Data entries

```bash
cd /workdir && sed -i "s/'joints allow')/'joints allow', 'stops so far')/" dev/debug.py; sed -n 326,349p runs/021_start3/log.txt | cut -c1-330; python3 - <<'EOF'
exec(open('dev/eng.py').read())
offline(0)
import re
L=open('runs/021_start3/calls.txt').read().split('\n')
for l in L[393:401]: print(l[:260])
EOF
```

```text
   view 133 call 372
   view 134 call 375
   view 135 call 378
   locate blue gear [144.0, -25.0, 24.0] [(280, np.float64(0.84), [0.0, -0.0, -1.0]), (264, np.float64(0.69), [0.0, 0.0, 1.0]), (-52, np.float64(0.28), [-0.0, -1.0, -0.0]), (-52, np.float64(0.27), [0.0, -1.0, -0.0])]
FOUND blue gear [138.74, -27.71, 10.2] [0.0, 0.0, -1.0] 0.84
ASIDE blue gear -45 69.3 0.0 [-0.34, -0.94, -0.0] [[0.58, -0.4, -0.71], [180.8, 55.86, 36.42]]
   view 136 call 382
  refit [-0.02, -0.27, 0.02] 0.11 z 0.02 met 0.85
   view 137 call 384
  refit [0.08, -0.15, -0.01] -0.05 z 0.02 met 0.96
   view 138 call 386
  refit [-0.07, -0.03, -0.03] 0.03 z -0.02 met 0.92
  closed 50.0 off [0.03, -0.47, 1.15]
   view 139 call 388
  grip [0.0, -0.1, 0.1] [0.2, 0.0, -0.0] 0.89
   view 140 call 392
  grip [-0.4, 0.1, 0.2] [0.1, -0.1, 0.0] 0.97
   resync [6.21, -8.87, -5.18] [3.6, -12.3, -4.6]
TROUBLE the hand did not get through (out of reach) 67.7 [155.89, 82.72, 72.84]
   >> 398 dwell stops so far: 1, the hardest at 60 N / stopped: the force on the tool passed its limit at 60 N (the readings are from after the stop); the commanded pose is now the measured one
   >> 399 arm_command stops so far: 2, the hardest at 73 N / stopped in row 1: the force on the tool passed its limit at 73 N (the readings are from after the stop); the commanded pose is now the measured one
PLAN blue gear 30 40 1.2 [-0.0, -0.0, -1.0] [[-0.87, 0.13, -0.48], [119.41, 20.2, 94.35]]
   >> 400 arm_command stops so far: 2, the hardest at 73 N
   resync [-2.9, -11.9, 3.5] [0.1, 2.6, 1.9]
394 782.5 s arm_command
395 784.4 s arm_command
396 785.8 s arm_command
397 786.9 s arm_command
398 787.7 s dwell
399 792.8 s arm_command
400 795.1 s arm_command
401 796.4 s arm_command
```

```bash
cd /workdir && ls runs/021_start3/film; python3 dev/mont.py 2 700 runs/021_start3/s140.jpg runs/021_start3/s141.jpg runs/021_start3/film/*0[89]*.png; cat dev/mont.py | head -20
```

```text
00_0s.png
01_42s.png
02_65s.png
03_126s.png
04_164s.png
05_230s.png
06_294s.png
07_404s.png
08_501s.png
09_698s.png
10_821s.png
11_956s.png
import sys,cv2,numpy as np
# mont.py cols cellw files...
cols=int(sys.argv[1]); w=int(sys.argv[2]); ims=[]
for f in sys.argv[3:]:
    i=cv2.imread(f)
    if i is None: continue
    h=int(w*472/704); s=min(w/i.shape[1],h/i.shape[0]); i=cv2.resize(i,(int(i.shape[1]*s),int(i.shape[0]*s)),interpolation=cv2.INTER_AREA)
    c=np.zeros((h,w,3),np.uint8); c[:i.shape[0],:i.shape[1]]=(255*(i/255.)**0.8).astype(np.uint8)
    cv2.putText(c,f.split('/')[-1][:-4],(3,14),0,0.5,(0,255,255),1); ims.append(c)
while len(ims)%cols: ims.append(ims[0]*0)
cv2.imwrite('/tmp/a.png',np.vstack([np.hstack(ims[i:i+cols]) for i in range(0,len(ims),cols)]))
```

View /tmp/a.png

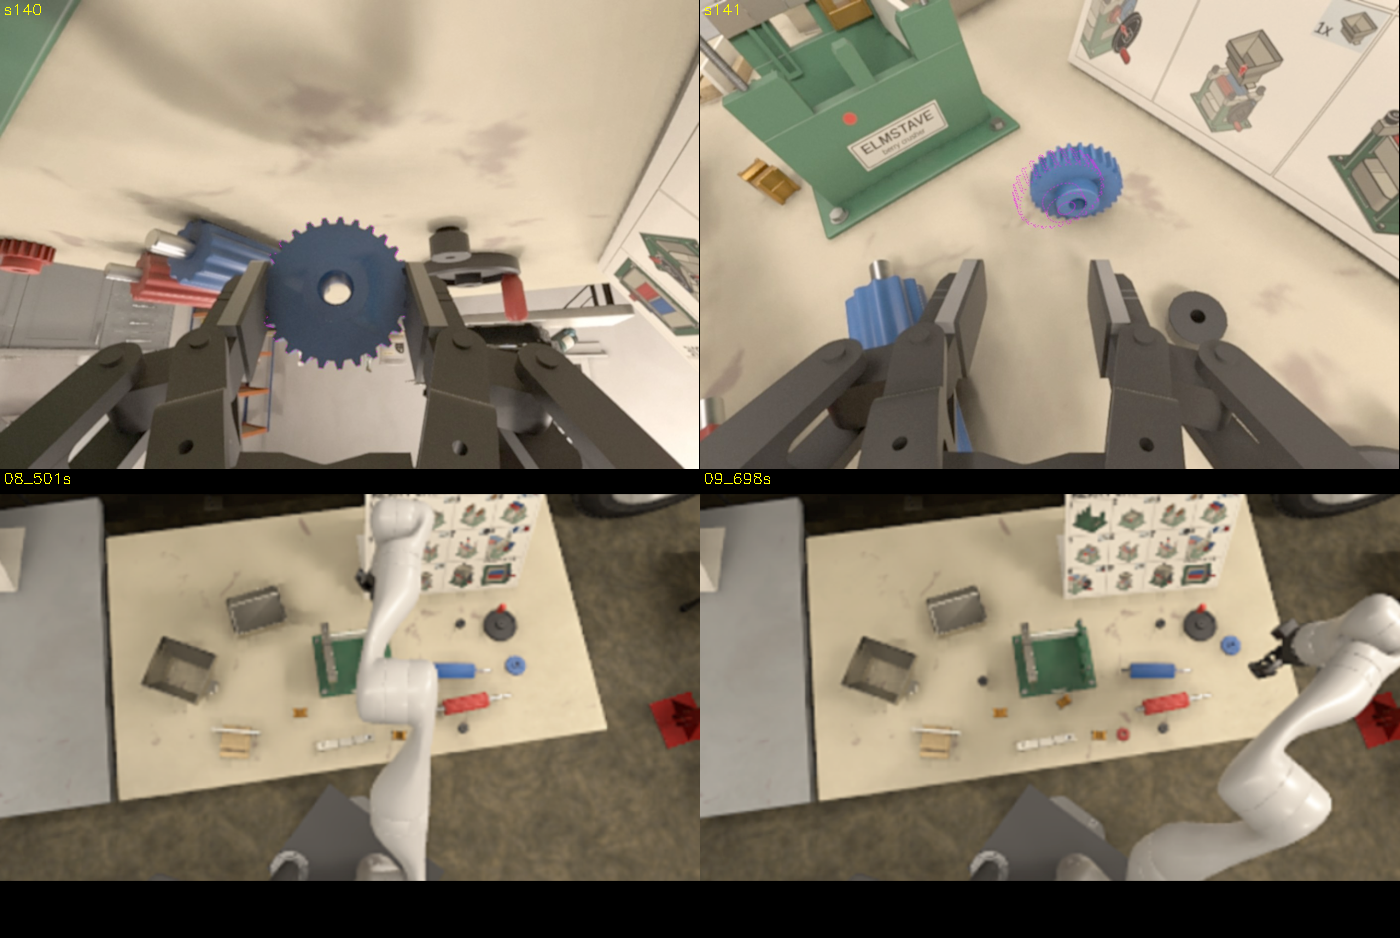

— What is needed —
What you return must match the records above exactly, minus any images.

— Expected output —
```bash
cd /workdir && sed -i "s/'joints allow')/'joints allow', 'stops so far')/" dev/debug.py; sed -n 326,349p runs/021_start3/log.txt | cut -c1-330; python3 - <<'EOF'
exec(open('dev/eng.py').read())
offline(0)
import re
L=open('runs/021_start3/calls.txt').read().split('\n')
for l in L[393:401]: print(l[:260])
EOF
```

```text
   view 133 call 372
   view 134 call 375
   view 135 call 378
   locate blue gear [144.0, -25.0, 24.0] [(280, np.float64(0.84), [0.0, -0.0, -1.0]), (264, np.float64(0.69), [0.0, 0.0, 1.0]), (-52, np.float64(0.28), [-0.0, -1.0, -0.0]), (-52, np.float64(0.27), [0.0, -1.0, -0.0])]
FOUND blue gear [138.74, -27.71, 10.2] [0.0, 0.0, -1.0] 0.84
ASIDE blue gear -45 69.3 0.0 [-0.34, -0.94, -0.0] [[0.58, -0.4, -0.71], [180.8, 55.86, 36.42]]
   view 136 call 382
  refit [-0.02, -0.27, 0.02] 0.11 z 0.02 met 0.85
   view 137 call 384
  refit [0.08, -0.15, -0.01] -0.05 z 0.02 met 0.96
   view 138 call 386
  refit [-0.07, -0.03, -0.03] 0.03 z -0.02 met 0.92
  closed 50.0 off [0.03, -0.47, 1.15]
   view 139 call 388
  grip [0.0, -0.1, 0.1] [0.2, 0.0, -0.0] 0.89
   view 140 call 392
  grip [-0.4, 0.1, 0.2] [0.1, -0.1, 0.0] 0.97
   resync [6.21, -8.87, -5.18] [3.6, -12.3, -4.6]
TROUBLE the hand did not get through (out of reach) 67.7 [155.89, 82.72, 72.84]
   >> 398 dwell stops so far: 1, the hardest at 60 N / stopped: the force on the tool passed its limit at 60 N (the readings are from after the stop); the commanded pose is now the measured one
   >> 399 arm_command stops so far: 2, the hardest at 73 N / stopped in row 1: the force on the tool passed its limit at 73 N (the readings are from after the stop); the commanded pose is now the measured one
PLAN blue gear 30 40 1.2 [-0.0, -0.0, -1.0] [[-0.87, 0.13, -0.48], [119.41, 20.2, 94.35]]
   >> 400 arm_command stops so far: 2, the hardest at 73 N
   resync [-2.9, -11.9, 3.5] [0.1, 2.6, 1.9]
394 782.5 s arm_command
395 784.4 s arm_command
396 785.8 s arm_command
397 786.9 s arm_command
398 787.7 s dwell
399 792.8 s arm_command
400 795.1 s arm_command
401 796.4 s arm_command
```

```bash
cd /workdir && ls runs/021_start3/film; python3 dev/mont.py 2 700 runs/021_start3/s140.jpg runs/021_start3/s141.jpg runs/021_start3/film/*0[89]*.png; cat dev/mont.py | head -20
```

```text
00_0s.png
01_42s.png
02_65s.png
03_126s.png
04_164s.png
05_230s.png
06_294s.png
07_404s.png
08_501s.png
09_698s.png
10_821s.png
11_956s.png
import sys,cv2,numpy as np
# mont.py cols cellw files...
cols=int(sys.argv[1]); w=int(sys.argv[2]); ims=[]
for f in sys.argv[3:]:
    i=cv2.imread(f)
    if i is None: continue
    h=int(w*472/704); s=min(w/i.shape[1],h/i.shape[0]); i=cv2.resize(i,(int(i.shape[1]*s),int(i.shape[0]*s)),interpolation=cv2.INTER_AREA)
    c=np.zeros((h,w,3),np.uint8); c[:i.shape[0],:i.shape[1]]=(255*(i/255.)**0.8).astype(np.uint8)
    cv2.putText(c,f.split('/')[-1][:-4],(3,14),0,0.5,(0,255,255),1); ims.append(c)
while len(ims)%cols: ims.append(ims[0]*0)
cv2.imwrite('/tmp/a.png',np.vstack([np.hstack(ims[i:i+cols]) for i in range(0,len(ims),cols)]))
```

View /tmp/a.png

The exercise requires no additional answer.